= Life Extension Society =

Defunct 1964 human cryonic preservation advocacy, revived in 1992

The Life Extension Society (LES) with its network of coordinators was the first cryonics organization in the world. It was founded by Evan Cooper in 1964 to promote cryonic suspension of people, and became the seed tree for cryonics societies throughout the US where local cryonics advocates would meet as a result of contact through the LES mailing list. The original LES ceased existence near the end of the 1960s, but an organization with the same name and similar objectives was incorporated in Maryland in 1992.

== History ==
In 1962, Cooper privately published a manuscript named Immortality: Physically, Scientifically, Now under his pseudonym, Nathan Duhring.
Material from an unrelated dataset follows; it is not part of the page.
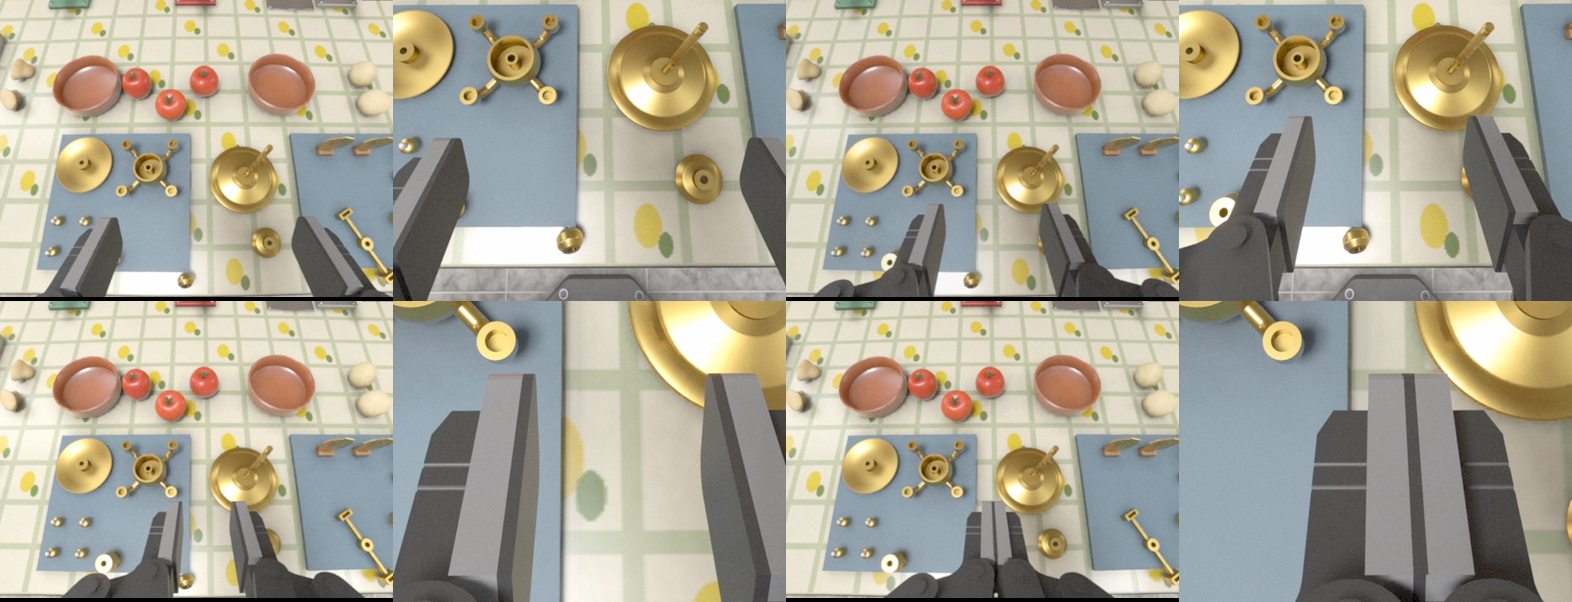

The book is considered by Michael Darwin "a modest, almost apologetic one; the ideas it contains are the stuff of genius and the fabric of change, in it, he advocated that men need not be born only to die and that if they were frozen at or near the time of death they might yet have a chance to live again, whole and complete, forever." In the same year, but shortly after Cooper's book appeared, a Michigan college physics teacher, Robert Ettinger, privately published his book The Prospect of Immortality, that independently suggested the same idea. Ettinger came to be credited as the originator of cryonics, perhaps because his book was republished by Doubleday in 1964 on the recommendations of Isaac Asimov and Fred Pohl, and received more publicity. Ettinger also stayed with the movement longer. Nevertheless, the cryonics historian R. Michael Perry has written: “Evan Cooper deserves the principal credit for forming an organized cryonics movement.”